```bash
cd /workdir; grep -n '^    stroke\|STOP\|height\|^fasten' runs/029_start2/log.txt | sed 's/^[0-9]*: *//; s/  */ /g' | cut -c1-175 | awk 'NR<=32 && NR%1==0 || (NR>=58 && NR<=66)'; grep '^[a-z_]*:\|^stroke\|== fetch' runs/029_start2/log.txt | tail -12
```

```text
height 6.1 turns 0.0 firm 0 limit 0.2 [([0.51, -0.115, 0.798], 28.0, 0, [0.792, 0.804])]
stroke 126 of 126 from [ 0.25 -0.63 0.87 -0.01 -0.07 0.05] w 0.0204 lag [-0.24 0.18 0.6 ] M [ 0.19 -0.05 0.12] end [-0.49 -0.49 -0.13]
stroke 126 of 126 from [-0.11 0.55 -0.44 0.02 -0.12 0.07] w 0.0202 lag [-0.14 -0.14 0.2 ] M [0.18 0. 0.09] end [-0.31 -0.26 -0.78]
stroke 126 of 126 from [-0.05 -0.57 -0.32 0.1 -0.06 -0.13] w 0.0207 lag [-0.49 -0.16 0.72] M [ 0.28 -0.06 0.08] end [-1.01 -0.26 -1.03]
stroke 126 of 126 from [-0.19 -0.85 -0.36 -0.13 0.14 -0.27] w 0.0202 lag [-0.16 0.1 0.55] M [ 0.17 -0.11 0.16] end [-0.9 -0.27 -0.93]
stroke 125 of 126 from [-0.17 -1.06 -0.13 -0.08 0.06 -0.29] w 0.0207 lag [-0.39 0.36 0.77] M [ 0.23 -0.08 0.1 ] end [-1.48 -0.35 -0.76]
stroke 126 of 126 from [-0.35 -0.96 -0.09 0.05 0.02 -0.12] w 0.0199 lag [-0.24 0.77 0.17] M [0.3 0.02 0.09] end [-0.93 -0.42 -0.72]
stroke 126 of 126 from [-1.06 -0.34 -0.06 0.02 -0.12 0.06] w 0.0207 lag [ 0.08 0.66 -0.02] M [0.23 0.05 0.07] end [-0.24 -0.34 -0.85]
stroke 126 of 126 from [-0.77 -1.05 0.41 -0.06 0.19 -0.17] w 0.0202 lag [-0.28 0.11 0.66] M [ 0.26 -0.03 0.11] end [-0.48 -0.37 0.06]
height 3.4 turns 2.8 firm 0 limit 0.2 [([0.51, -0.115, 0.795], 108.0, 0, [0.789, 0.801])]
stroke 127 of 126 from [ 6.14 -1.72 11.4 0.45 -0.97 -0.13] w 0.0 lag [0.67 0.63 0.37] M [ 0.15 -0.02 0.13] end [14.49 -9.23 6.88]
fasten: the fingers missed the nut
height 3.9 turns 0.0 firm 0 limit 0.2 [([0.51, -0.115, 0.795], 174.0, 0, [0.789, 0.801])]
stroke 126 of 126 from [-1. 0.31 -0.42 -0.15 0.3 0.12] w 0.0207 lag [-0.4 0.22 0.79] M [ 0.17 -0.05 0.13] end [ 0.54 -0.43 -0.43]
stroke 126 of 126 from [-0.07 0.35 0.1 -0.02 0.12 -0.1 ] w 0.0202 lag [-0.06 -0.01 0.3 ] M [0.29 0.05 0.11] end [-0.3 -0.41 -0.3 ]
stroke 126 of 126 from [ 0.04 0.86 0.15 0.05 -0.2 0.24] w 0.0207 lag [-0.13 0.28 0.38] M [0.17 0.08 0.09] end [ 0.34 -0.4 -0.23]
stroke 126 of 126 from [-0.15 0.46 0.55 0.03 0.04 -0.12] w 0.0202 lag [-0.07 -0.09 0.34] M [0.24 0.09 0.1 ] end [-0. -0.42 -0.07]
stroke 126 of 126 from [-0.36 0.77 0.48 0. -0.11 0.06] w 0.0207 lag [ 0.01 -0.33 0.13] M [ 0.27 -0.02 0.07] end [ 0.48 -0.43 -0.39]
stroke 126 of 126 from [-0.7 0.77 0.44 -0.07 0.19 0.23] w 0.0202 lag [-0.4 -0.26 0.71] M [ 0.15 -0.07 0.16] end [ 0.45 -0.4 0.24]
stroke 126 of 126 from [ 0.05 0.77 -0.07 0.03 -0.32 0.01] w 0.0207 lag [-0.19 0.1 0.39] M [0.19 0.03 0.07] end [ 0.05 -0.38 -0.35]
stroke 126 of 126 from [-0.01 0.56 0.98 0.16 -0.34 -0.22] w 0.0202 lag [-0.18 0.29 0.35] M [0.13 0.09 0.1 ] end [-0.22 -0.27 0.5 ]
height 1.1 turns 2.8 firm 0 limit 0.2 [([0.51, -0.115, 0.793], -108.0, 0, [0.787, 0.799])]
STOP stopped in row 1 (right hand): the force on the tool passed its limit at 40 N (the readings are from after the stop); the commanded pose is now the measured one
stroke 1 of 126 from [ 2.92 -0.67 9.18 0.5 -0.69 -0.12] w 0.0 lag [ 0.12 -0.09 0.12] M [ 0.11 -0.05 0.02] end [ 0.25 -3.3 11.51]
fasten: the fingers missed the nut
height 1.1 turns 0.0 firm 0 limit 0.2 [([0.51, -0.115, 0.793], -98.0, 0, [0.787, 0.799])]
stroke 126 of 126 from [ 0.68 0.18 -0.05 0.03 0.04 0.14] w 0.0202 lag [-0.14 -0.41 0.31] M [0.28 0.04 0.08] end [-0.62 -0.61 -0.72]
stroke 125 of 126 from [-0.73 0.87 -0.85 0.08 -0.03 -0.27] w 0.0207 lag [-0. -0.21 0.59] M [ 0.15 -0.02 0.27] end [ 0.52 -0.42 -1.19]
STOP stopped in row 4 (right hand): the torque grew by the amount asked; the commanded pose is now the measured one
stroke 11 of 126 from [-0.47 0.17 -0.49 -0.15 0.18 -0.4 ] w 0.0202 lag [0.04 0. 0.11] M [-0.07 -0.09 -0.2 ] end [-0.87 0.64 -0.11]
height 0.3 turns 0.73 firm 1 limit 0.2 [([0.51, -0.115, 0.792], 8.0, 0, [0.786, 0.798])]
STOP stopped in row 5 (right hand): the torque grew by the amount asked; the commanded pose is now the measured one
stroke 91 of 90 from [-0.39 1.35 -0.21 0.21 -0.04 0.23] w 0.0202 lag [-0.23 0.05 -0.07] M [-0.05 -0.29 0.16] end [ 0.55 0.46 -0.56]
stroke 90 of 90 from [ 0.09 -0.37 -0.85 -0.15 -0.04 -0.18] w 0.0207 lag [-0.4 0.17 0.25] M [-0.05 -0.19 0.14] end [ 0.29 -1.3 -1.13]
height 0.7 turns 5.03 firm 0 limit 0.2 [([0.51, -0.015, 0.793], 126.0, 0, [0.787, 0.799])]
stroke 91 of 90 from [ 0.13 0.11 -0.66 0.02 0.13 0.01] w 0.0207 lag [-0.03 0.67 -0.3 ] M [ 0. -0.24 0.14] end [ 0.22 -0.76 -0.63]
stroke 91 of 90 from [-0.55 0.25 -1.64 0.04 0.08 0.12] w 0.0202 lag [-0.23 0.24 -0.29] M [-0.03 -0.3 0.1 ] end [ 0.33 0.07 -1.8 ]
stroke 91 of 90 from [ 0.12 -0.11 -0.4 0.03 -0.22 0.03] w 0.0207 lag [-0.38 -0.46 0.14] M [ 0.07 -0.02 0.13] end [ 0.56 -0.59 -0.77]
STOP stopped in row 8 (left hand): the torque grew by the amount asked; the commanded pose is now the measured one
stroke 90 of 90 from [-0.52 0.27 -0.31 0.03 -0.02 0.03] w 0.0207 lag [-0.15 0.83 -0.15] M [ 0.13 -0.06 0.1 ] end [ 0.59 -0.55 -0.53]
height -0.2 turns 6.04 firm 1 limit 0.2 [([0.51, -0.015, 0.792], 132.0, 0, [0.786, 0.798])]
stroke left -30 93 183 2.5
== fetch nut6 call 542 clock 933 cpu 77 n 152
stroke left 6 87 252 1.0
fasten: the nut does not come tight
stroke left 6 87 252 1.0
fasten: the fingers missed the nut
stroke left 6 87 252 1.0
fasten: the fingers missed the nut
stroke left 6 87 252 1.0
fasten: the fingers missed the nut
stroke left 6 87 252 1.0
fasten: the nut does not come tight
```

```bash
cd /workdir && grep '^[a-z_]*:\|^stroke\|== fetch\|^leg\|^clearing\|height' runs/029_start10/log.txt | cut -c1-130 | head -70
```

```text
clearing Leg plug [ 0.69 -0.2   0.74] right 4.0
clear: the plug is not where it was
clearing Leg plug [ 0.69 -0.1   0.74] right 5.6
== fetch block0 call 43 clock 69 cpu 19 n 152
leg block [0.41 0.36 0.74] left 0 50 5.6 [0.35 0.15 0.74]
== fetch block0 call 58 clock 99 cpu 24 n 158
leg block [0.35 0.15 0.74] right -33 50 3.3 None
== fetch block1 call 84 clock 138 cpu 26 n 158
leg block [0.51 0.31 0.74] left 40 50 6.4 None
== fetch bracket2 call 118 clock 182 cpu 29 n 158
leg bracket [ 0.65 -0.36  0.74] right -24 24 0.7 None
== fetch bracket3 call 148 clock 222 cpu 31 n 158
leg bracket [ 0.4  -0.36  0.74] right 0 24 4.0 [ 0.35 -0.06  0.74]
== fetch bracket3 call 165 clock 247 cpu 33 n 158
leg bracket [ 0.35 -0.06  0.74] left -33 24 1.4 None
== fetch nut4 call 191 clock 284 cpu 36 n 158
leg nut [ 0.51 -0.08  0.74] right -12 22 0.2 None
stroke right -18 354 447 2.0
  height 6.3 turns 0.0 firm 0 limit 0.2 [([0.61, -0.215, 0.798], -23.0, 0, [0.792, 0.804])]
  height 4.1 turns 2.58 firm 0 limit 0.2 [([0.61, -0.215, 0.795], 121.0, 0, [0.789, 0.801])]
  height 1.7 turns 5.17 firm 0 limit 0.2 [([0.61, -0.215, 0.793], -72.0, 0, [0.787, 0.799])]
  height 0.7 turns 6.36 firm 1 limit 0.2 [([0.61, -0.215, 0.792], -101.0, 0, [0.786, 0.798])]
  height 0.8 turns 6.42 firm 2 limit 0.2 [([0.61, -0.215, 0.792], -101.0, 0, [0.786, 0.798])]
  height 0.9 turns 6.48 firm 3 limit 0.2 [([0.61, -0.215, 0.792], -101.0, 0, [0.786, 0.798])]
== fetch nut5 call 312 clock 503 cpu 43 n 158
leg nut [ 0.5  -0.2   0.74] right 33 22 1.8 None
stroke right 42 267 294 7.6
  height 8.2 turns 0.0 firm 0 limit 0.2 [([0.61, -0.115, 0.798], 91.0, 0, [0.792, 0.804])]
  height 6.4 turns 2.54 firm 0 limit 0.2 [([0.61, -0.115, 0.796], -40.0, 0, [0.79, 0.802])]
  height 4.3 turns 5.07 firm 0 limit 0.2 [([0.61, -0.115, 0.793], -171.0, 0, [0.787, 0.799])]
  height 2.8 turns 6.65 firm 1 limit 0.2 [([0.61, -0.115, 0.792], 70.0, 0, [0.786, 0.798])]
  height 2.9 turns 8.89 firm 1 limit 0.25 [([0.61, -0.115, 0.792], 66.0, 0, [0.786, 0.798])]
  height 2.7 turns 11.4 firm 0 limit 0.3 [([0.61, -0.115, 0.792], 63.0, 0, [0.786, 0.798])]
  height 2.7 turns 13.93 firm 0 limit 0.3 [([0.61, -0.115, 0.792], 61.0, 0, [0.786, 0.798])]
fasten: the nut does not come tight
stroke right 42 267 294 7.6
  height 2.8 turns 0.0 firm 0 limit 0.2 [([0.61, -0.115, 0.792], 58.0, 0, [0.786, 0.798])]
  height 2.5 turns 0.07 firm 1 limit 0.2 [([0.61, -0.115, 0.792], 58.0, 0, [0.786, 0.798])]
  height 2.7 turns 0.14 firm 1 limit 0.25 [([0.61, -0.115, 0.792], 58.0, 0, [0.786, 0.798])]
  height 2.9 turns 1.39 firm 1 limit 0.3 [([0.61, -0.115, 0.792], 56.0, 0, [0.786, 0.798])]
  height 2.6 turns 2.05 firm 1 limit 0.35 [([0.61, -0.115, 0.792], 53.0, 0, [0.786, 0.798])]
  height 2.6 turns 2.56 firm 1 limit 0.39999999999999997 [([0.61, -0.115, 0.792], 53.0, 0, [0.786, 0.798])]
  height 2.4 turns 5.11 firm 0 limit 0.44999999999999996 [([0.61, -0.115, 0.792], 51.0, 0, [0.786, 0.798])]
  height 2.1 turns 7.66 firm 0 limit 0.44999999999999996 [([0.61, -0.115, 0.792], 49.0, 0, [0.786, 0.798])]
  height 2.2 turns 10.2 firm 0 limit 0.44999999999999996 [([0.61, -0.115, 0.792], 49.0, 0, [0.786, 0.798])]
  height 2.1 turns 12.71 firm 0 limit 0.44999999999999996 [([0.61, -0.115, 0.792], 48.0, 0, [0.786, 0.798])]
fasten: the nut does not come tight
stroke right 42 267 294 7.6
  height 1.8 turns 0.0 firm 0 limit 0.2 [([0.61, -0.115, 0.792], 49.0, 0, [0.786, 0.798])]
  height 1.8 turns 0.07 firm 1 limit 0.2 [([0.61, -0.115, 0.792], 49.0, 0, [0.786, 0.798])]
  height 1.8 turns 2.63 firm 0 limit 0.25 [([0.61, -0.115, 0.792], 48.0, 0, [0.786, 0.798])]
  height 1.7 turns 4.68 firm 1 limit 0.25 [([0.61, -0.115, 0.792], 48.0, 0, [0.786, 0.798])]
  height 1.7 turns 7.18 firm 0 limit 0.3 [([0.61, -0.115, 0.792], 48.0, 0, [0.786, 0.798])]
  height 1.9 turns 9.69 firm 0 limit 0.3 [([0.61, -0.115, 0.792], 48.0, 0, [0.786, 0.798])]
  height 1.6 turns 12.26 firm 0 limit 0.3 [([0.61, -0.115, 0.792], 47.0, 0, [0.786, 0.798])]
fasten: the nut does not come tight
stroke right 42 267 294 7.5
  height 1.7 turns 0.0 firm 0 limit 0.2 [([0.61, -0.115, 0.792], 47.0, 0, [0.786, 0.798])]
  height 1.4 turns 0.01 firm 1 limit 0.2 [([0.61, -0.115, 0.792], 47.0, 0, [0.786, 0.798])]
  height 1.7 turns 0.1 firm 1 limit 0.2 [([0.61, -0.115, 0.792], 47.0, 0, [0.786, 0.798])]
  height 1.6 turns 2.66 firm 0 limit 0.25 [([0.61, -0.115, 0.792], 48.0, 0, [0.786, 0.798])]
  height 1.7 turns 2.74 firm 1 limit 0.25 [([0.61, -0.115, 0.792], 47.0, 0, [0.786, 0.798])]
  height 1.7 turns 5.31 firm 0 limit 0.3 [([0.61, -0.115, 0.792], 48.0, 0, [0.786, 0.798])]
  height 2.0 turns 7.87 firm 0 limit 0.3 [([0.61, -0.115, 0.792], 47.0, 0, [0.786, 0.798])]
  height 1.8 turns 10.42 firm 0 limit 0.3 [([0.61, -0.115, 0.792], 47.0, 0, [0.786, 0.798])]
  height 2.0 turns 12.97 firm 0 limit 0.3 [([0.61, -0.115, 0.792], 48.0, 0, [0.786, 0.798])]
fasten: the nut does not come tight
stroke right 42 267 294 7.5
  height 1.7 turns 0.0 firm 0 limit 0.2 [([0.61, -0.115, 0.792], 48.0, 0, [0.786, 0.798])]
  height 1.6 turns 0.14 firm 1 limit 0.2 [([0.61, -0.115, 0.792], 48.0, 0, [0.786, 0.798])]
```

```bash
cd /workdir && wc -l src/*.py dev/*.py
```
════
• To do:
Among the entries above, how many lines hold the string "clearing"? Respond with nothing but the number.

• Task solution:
3